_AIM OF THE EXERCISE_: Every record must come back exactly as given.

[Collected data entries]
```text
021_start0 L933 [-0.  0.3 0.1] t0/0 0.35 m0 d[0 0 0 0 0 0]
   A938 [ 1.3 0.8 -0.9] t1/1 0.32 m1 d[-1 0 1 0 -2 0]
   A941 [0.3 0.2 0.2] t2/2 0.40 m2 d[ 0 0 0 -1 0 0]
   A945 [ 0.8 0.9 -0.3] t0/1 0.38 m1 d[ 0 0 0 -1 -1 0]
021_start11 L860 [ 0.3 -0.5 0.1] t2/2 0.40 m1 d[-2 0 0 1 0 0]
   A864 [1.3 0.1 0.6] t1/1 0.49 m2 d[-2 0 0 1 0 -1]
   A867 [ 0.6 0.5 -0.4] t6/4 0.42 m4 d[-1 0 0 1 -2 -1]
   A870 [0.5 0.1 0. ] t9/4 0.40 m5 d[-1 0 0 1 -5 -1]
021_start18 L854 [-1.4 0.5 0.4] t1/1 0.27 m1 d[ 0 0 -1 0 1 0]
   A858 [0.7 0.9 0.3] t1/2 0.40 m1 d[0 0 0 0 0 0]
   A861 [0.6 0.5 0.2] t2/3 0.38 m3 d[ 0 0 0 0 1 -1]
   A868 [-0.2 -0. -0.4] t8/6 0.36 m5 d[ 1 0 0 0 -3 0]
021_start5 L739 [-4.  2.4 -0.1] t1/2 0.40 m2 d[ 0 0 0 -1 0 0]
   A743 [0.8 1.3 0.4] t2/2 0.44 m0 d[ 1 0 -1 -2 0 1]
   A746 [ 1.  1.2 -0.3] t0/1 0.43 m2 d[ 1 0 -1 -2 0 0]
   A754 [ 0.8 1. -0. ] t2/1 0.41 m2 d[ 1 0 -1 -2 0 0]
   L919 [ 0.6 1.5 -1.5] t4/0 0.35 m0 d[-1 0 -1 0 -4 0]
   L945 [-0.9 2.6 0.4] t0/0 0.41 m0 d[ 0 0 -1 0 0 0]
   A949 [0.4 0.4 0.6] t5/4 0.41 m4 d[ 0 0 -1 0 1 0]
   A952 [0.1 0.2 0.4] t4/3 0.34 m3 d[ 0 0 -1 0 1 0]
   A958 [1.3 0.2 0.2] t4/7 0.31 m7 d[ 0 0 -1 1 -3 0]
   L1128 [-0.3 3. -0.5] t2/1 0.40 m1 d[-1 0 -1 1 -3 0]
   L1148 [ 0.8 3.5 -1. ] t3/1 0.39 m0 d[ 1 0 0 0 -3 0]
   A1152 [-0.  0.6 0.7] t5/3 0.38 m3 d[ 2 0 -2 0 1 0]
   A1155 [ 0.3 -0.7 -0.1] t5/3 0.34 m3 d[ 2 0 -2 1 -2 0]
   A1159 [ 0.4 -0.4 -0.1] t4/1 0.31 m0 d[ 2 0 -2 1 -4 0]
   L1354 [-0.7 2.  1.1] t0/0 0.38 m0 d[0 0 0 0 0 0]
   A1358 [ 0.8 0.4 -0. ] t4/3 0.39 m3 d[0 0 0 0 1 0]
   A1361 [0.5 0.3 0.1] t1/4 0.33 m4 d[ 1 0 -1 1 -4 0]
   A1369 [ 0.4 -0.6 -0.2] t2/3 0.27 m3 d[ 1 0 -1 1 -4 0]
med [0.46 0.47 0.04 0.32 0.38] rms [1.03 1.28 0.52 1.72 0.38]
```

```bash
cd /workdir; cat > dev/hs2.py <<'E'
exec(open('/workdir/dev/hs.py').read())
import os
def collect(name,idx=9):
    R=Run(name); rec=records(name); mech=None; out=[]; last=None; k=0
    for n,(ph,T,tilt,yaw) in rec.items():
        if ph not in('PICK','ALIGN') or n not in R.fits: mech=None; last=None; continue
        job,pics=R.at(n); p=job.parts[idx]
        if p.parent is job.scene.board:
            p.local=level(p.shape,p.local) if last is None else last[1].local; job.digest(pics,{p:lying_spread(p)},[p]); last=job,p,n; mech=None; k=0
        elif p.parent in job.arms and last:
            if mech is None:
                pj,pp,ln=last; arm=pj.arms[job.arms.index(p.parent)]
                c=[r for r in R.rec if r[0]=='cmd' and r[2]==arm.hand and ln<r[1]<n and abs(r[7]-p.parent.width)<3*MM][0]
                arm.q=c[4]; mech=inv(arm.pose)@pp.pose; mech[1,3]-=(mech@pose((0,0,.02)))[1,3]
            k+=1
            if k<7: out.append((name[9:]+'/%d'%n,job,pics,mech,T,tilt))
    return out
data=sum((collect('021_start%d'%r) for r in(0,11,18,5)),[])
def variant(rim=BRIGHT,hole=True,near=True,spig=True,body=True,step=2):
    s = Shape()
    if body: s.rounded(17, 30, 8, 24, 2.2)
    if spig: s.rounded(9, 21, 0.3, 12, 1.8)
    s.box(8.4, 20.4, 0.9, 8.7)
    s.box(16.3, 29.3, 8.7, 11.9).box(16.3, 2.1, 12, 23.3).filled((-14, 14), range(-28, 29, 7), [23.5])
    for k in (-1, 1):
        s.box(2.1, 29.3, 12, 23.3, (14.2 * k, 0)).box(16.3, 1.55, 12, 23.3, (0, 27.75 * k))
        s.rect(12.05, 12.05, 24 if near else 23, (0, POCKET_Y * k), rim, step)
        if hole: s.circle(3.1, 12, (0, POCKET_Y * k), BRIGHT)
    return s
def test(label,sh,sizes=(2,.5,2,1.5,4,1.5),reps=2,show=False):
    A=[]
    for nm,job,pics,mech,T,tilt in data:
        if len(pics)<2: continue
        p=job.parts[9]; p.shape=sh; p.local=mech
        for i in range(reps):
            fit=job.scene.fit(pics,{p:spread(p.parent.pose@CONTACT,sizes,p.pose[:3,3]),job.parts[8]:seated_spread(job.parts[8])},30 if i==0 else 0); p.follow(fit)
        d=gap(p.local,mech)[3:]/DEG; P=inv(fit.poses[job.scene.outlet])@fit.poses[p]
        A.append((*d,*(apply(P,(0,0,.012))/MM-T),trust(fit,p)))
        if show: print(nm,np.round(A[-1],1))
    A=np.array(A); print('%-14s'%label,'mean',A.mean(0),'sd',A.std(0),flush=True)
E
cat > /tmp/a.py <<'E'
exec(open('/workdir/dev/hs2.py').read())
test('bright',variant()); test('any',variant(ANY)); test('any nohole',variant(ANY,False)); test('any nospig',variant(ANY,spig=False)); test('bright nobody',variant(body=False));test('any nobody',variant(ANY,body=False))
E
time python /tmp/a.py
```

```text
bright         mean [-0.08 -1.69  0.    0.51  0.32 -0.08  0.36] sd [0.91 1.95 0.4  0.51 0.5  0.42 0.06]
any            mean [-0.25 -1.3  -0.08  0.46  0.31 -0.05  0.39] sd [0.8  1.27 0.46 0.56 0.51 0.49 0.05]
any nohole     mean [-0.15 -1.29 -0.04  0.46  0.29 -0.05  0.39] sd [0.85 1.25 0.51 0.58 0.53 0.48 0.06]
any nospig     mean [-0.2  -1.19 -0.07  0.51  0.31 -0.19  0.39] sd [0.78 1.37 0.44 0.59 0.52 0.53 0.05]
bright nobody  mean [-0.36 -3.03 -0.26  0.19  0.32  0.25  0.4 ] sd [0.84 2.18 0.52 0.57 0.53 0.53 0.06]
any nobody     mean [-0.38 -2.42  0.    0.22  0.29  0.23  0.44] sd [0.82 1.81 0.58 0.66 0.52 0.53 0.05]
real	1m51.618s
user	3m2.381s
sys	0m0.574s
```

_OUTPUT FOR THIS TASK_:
```text
021_start0 L933 [-0.  0.3 0.1] t0/0 0.35 m0 d[0 0 0 0 0 0]
   A938 [ 1.3 0.8 -0.9] t1/1 0.32 m1 d[-1 0 1 0 -2 0]
   A941 [0.3 0.2 0.2] t2/2 0.40 m2 d[ 0 0 0 -1 0 0]
   A945 [ 0.8 0.9 -0.3] t0/1 0.38 m1 d[ 0 0 0 -1 -1 0]
021_start11 L860 [ 0.3 -0.5 0.1] t2/2 0.40 m1 d[-2 0 0 1 0 0]
   A864 [1.3 0.1 0.6] t1/1 0.49 m2 d[-2 0 0 1 0 -1]
   A867 [ 0.6 0.5 -0.4] t6/4 0.42 m4 d[-1 0 0 1 -2 -1]
   A870 [0.5 0.1 0. ] t9/4 0.40 m5 d[-1 0 0 1 -5 -1]
021_start18 L854 [-1.4 0.5 0.4] t1/1 0.27 m1 d[ 0 0 -1 0 1 0]
   A858 [0.7 0.9 0.3] t1/2 0.40 m1 d[0 0 0 0 0 0]
   A861 [0.6 0.5 0.2] t2/3 0.38 m3 d[ 0 0 0 0 1 -1]
   A868 [-0.2 -0. -0.4] t8/6 0.36 m5 d[ 1 0 0 0 -3 0]
021_start5 L739 [-4.  2.4 -0.1] t1/2 0.40 m2 d[ 0 0 0 -1 0 0]
   A743 [0.8 1.3 0.4] t2/2 0.44 m0 d[ 1 0 -1 -2 0 1]
   A746 [ 1.  1.2 -0.3] t0/1 0.43 m2 d[ 1 0 -1 -2 0 0]
   A754 [ 0.8 1. -0. ] t2/1 0.41 m2 d[ 1 0 -1 -2 0 0]
   L919 [ 0.6 1.5 -1.5] t4/0 0.35 m0 d[-1 0 -1 0 -4 0]
   L945 [-0.9 2.6 0.4] t0/0 0.41 m0 d[ 0 0 -1 0 0 0]
   A949 [0.4 0.4 0.6] t5/4 0.41 m4 d[ 0 0 -1 0 1 0]
   A952 [0.1 0.2 0.4] t4/3 0.34 m3 d[ 0 0 -1 0 1 0]
   A958 [1.3 0.2 0.2] t4/7 0.31 m7 d[ 0 0 -1 1 -3 0]
   L1128 [-0.3 3. -0.5] t2/1 0.40 m1 d[-1 0 -1 1 -3 0]
   L1148 [ 0.8 3.5 -1. ] t3/1 0.39 m0 d[ 1 0 0 0 -3 0]
   A1152 [-0.  0.6 0.7] t5/3 0.38 m3 d[ 2 0 -2 0 1 0]
   A1155 [ 0.3 -0.7 -0.1] t5/3 0.34 m3 d[ 2 0 -2 1 -2 0]
   A1159 [ 0.4 -0.4 -0.1] t4/1 0.31 m0 d[ 2 0 -2 1 -4 0]
   L1354 [-0.7 2.  1.1] t0/0 0.38 m0 d[0 0 0 0 0 0]
   A1358 [ 0.8 0.4 -0. ] t4/3 0.39 m3 d[0 0 0 0 1 0]
   A1361 [0.5 0.3 0.1] t1/4 0.33 m4 d[ 1 0 -1 1 -4 0]
   A1369 [ 0.4 -0.6 -0.2] t2/3 0.27 m3 d[ 1 0 -1 1 -4 0]
med [0.46 0.47 0.04 0.32 0.38] rms [1.03 1.28 0.52 1.72 0.38]
```

```bash
cd /workdir; cat > dev/hs2.py <<'E'
exec(open('/workdir/dev/hs.py').read())
import os
def collect(name,idx=9):
    R=Run(name); rec=records(name); mech=None; out=[]; last=None; k=0
    for n,(ph,T,tilt,yaw) in rec.items():
        if ph not in('PICK','ALIGN') or n not in R.fits: mech=None; last=None; continue
        job,pics=R.at(n); p=job.parts[idx]
        if p.parent is job.scene.board:
            p.local=level(p.shape,p.local) if last is None else last[1].local; job.digest(pics,{p:lying_spread(p)},[p]); last=job,p,n; mech=None; k=0
        elif p.parent in job.arms and last:
            if mech is None:
                pj,pp,ln=last; arm=pj.arms[job.arms.index(p.parent)]
                c=[r for r in R.rec if r[0]=='cmd' and r[2]==arm.hand and ln<r[1]<n and abs(r[7]-p.parent.width)<3*MM][0]
                arm.q=c[4]; mech=inv(arm.pose)@pp.pose; mech[1,3]-=(mech@pose((0,0,.02)))[1,3]
            k+=1
            if k<7: out.append((name[9:]+'/%d'%n,job,pics,mech,T,tilt))
    return out
data=sum((collect('021_start%d'%r) for r in(0,11,18,5)),[])
def variant(rim=BRIGHT,hole=True,near=True,spig=True,body=True,step=2):
    s = Shape()
    if body: s.rounded(17, 30, 8, 24, 2.2)
    if spig: s.rounded(9, 21, 0.3, 12, 1.8)
    s.box(8.4, 20.4, 0.9, 8.7)
    s.box(16.3, 29.3, 8.7, 11.9).box(16.3, 2.1, 12, 23.3).filled((-14, 14), range(-28, 29, 7), [23.5])
    for k in (-1, 1):
        s.box(2.1, 29.3, 12, 23.3, (14.2 * k, 0)).box(16.3, 1.55, 12, 23.3, (0, 27.75 * k))
        s.rect(12.05, 12.05, 24 if near else 23, (0, POCKET_Y * k), rim, step)
        if hole: s.circle(3.1, 12, (0, POCKET_Y * k), BRIGHT)
    return s
def test(label,sh,sizes=(2,.5,2,1.5,4,1.5),reps=2,show=False):
    A=[]
    for nm,job,pics,mech,T,tilt in data:
        if len(pics)<2: continue
        p=job.parts[9]; p.shape=sh; p.local=mech
        for i in range(reps):
            fit=job.scene.fit(pics,{p:spread(p.parent.pose@CONTACT,sizes,p.pose[:3,3]),job.parts[8]:seated_spread(job.parts[8])},30 if i==0 else 0); p.follow(fit)
        d=gap(p.local,mech)[3:]/DEG; P=inv(fit.poses[job.scene.outlet])@fit.poses[p]
        A.append((*d,*(apply(P,(0,0,.012))/MM-T),trust(fit,p)))
        if show: print(nm,np.round(A[-1],1))
    A=np.array(A); print('%-14s'%label,'mean',A.mean(0),'sd',A.std(0),flush=True)
E
cat > /tmp/a.py <<'E'
exec(open('/workdir/dev/hs2.py').read())
test('bright',variant()); test('any',variant(ANY)); test('any nohole',variant(ANY,False)); test('any nospig',variant(ANY,spig=False)); test('bright nobody',variant(body=False));test('any nobody',variant(ANY,body=False))
E
time python /tmp/a.py
```

```text
bright         mean [-0.08 -1.69  0.    0.51  0.32 -0.08  0.36] sd [0.91 1.95 0.4  0.51 0.5  0.42 0.06]
any            mean [-0.25 -1.3  -0.08  0.46  0.31 -0.05  0.39] sd [0.8  1.27 0.46 0.56 0.51 0.49 0.05]
any nohole     mean [-0.15 -1.29 -0.04  0.46  0.29 -0.05  0.39] sd [0.85 1.25 0.51 0.58 0.53 0.48 0.06]
any nospig     mean [-0.2  -1.19 -0.07  0.51  0.31 -0.19  0.39] sd [0.78 1.37 0.44 0.59 0.52 0.53 0.05]
bright nobody  mean [-0.36 -3.03 -0.26  0.19  0.32  0.25  0.4 ] sd [0.84 2.18 0.52 0.57 0.53 0.53 0.06]
any nobody     mean [-0.38 -2.42  0.    0.22  0.29  0.23  0.44] sd [0.82 1.81 0.58 0.66 0.52 0.53 0.05]
real	1m51.618s
user	3m2.381s
sys	0m0.574s
```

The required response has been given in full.